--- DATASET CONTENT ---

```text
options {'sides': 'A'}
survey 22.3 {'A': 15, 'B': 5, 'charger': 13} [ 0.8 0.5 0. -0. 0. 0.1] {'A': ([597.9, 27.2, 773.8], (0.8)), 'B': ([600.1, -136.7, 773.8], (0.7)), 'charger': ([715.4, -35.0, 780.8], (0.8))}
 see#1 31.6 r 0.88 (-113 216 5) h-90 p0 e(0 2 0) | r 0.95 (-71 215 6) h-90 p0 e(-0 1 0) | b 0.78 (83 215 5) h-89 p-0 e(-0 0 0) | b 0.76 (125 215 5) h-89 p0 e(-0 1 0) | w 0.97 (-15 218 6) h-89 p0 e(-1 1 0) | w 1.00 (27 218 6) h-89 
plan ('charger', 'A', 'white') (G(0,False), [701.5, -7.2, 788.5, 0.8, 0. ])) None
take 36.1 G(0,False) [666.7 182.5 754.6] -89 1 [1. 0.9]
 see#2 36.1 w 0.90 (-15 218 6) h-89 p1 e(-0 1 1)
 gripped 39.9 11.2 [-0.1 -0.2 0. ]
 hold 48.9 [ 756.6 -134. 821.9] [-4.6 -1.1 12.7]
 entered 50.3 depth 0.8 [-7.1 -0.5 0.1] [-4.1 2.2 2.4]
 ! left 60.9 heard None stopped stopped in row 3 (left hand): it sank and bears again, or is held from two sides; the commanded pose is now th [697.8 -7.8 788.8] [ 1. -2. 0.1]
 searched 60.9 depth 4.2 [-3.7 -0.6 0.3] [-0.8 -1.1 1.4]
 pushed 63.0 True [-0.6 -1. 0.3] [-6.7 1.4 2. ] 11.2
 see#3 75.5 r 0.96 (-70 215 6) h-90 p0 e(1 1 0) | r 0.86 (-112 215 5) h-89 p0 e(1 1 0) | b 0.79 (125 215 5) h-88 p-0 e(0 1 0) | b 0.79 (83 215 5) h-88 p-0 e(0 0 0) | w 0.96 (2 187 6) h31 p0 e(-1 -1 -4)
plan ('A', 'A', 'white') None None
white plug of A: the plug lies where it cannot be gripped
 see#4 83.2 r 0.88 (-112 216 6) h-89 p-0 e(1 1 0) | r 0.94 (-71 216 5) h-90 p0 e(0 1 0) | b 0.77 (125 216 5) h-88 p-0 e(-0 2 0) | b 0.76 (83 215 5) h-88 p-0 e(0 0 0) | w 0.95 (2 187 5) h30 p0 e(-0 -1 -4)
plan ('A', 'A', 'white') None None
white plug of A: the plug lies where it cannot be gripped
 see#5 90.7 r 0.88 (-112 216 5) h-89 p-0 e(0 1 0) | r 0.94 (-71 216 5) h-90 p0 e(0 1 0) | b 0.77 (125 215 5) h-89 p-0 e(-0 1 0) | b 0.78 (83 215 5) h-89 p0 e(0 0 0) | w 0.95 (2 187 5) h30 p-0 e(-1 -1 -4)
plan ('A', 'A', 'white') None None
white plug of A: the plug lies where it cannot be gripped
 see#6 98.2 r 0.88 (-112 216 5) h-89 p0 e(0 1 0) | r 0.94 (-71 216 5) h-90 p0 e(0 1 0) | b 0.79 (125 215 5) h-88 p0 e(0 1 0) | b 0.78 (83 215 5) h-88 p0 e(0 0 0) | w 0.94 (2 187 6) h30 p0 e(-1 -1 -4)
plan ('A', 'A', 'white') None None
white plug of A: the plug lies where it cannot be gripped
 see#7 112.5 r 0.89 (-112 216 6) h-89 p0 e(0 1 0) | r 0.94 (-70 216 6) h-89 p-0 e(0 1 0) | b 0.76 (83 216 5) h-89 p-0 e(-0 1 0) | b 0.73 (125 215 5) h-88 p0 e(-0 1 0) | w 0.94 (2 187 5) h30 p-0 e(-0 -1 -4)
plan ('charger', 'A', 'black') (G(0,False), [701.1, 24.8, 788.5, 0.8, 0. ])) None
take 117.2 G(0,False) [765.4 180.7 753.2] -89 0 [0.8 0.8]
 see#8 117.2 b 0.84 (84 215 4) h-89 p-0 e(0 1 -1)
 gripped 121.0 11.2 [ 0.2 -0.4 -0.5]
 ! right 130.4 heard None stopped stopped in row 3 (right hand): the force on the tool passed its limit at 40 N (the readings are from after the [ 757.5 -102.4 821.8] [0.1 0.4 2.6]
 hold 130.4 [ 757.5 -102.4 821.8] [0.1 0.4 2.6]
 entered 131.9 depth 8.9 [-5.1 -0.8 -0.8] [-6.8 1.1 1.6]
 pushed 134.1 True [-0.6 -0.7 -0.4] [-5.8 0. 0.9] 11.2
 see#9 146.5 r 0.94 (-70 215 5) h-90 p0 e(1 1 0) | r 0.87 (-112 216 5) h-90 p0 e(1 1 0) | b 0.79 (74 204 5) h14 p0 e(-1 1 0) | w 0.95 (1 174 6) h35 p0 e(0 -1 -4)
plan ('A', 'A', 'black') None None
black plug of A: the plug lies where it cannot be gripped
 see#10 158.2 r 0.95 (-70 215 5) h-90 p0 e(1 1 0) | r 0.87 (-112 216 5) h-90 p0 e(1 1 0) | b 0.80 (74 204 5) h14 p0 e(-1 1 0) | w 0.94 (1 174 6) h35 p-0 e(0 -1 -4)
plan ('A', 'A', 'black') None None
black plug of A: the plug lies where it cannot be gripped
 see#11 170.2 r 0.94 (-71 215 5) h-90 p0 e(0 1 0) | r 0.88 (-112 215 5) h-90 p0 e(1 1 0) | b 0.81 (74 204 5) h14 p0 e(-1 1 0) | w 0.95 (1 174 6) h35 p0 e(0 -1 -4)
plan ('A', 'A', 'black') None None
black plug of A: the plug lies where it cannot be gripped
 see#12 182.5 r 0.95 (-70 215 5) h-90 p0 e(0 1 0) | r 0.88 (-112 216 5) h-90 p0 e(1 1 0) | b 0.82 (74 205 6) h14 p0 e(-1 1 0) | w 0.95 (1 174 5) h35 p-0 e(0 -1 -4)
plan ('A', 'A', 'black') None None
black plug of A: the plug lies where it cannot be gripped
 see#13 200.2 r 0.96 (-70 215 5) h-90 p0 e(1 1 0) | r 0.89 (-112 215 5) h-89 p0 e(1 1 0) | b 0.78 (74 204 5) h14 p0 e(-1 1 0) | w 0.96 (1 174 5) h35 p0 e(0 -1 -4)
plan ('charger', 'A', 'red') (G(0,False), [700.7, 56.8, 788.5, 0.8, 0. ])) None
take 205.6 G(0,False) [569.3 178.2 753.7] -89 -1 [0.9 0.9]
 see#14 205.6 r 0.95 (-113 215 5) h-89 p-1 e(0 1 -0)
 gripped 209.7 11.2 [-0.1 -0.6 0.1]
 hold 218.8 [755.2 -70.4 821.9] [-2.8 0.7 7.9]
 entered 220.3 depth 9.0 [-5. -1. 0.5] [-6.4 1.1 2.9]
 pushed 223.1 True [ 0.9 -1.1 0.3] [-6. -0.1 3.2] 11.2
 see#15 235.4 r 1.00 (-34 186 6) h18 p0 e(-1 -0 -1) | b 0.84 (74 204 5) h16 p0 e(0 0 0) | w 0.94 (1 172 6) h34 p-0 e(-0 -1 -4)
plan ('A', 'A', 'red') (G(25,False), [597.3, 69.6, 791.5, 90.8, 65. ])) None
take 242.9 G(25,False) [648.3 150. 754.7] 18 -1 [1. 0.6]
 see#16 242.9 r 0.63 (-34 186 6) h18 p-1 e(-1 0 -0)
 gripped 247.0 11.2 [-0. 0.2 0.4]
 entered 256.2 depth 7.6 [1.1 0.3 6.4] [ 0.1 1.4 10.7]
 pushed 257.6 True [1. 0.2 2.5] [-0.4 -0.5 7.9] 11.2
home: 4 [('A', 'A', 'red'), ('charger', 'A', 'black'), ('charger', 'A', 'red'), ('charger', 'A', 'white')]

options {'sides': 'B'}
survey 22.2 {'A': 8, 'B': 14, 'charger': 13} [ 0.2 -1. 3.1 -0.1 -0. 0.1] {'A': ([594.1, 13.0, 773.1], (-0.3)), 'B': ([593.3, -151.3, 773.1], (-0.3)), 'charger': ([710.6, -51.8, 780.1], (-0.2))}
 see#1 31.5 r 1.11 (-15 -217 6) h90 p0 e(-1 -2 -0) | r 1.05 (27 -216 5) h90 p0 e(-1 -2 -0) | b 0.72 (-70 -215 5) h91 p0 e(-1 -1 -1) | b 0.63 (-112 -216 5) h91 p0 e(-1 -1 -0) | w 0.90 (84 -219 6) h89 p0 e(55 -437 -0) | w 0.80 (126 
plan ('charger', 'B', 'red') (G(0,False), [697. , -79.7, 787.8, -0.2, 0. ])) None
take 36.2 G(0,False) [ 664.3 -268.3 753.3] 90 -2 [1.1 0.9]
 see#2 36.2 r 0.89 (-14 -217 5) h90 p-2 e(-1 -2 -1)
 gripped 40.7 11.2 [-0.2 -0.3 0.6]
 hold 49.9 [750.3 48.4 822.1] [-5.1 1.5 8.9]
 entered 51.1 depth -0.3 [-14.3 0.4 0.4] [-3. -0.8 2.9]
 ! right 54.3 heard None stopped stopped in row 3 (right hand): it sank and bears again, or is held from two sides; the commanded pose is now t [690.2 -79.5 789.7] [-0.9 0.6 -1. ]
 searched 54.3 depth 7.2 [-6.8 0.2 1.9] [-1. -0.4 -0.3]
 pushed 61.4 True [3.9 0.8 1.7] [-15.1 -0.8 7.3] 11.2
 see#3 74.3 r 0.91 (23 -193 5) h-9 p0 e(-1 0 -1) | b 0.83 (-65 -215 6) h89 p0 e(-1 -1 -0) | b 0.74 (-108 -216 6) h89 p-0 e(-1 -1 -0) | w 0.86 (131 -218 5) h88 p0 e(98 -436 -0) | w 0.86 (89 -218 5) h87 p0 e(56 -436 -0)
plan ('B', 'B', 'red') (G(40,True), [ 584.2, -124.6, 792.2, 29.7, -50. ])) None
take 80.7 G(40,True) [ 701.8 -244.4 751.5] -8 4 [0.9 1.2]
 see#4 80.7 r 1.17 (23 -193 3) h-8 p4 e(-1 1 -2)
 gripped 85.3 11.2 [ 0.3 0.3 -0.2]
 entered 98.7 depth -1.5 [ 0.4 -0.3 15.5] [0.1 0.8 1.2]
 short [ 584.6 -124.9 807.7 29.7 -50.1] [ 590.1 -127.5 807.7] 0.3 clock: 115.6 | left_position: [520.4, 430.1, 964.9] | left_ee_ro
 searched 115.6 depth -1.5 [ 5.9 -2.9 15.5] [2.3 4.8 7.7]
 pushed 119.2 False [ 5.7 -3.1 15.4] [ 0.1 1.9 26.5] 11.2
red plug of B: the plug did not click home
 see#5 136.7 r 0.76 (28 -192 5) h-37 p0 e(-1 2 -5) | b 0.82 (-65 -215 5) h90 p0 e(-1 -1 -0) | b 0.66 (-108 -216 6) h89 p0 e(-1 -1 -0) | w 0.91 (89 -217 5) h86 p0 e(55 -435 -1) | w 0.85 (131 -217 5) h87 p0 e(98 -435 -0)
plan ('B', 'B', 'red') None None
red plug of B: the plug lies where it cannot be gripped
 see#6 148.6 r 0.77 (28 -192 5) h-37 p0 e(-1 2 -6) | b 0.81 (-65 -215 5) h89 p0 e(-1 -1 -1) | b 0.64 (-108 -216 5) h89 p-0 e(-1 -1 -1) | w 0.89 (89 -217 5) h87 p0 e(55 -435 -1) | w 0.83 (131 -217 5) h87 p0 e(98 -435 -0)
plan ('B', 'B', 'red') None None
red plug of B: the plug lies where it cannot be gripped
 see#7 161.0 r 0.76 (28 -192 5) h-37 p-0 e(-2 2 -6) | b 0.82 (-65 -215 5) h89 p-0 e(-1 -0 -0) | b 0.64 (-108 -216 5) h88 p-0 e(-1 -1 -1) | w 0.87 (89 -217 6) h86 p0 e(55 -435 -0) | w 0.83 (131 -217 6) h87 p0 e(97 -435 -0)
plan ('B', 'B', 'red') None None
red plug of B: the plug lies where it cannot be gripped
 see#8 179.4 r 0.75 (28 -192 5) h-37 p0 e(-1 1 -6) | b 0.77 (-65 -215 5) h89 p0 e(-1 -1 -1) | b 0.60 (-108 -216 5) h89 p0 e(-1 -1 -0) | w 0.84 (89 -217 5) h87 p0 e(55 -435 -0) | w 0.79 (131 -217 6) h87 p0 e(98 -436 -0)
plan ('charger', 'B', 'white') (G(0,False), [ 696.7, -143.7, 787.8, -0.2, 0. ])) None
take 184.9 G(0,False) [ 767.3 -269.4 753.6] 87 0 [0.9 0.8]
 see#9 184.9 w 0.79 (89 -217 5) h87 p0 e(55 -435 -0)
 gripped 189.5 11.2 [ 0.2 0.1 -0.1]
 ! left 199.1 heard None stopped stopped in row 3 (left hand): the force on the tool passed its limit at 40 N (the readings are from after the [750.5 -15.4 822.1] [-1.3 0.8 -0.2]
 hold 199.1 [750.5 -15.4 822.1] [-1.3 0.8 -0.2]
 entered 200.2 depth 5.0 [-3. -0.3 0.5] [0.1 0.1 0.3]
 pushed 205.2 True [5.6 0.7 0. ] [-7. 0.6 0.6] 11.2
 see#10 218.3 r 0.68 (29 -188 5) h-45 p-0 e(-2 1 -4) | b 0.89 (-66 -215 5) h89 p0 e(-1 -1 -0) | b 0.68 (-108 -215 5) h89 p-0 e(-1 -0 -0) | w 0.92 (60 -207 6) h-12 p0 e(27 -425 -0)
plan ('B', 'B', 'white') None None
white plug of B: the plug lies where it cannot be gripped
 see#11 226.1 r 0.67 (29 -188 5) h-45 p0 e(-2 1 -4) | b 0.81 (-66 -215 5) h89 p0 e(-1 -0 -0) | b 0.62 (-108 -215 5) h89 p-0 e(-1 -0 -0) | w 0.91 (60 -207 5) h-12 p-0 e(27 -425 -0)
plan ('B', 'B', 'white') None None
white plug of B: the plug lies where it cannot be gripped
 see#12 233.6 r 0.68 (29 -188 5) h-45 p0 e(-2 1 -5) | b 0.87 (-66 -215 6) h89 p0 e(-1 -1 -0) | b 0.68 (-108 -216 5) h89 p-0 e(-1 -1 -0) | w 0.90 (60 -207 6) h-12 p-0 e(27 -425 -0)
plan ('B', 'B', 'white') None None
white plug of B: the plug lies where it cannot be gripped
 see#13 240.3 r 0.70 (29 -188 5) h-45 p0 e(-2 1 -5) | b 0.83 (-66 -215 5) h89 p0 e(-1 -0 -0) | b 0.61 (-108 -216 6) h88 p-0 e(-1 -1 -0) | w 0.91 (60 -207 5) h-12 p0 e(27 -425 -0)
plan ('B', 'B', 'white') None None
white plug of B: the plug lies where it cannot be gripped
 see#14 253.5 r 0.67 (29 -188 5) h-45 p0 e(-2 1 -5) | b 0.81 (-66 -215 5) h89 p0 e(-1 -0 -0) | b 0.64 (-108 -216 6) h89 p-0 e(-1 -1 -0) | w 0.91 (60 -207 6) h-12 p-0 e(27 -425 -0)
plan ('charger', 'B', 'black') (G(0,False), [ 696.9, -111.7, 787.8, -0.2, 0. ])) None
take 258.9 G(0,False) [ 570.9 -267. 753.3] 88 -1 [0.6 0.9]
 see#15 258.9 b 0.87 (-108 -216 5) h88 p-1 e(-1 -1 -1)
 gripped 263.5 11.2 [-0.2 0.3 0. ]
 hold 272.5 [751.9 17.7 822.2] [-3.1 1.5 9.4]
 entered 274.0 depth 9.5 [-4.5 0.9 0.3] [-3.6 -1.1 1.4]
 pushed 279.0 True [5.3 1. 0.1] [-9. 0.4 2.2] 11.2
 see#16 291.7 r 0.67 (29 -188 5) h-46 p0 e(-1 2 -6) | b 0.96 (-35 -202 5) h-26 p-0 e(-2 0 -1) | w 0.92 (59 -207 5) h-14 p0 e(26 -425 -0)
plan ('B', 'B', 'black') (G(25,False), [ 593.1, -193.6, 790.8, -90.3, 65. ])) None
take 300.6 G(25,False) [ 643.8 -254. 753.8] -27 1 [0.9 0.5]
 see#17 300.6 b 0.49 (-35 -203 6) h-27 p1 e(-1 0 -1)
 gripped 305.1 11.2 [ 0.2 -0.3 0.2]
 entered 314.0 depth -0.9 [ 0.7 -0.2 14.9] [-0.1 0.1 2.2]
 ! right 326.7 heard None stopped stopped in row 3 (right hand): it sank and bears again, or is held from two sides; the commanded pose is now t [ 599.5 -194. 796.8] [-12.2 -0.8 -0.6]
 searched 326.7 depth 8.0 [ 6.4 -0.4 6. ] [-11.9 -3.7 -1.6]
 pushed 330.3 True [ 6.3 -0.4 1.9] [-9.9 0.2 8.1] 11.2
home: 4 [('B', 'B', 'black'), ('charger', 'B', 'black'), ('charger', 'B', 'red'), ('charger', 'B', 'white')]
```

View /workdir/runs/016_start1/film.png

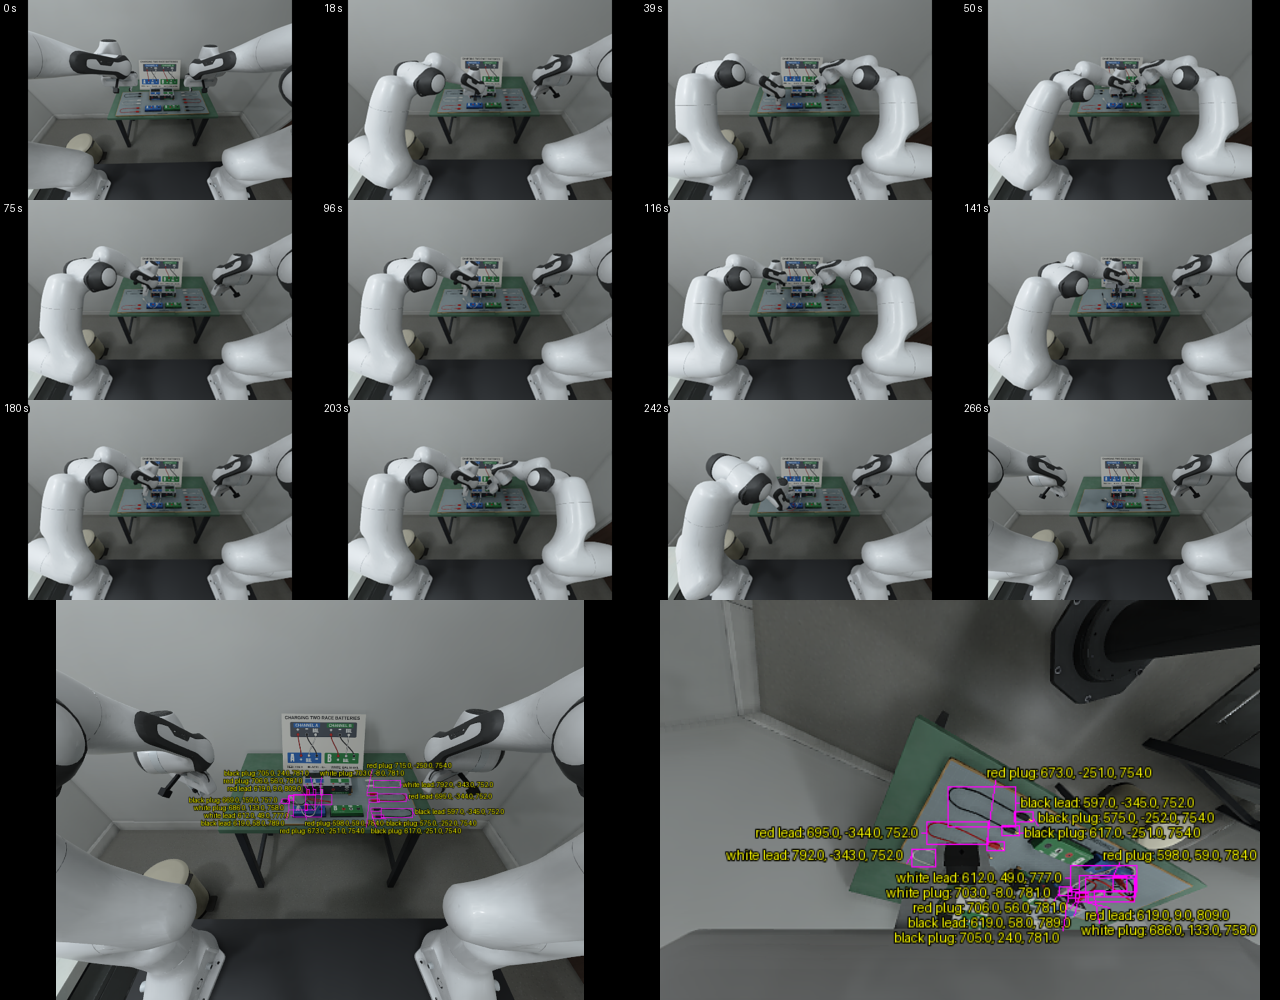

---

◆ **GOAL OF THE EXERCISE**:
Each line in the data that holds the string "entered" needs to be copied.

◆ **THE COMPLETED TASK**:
 entered 50.3 depth 0.8 [-7.1 -0.5 0.1] [-4.1 2.2 2.4]
 entered 131.9 depth 8.9 [-5.1 -0.8 -0.8] [-6.8 1.1 1.6]
 entered 220.3 depth 9.0 [-5. -1. 0.5] [-6.4 1.1 2.9]
 entered 256.2 depth 7.6 [1.1 0.3 6.4] [ 0.1 1.4 10.7]
 entered 51.1 depth -0.3 [-14.3 0.4 0.4] [-3. -0.8 2.9]
 entered 98.7 depth -1.5 [ 0.4 -0.3 15.5] [0.1 0.8 1.2]
 entered 200.2 depth 5.0 [-3. -0.3 0.5] [0.1 0.1 0.3]
 entered 274.0 depth 9.5 [-4.5 0.9 0.3] [-3.6 -1.1 1.4]
 entered 314.0 depth -0.9 [ 0.7 -0.2 14.9] [-0.1 0.1 2.2]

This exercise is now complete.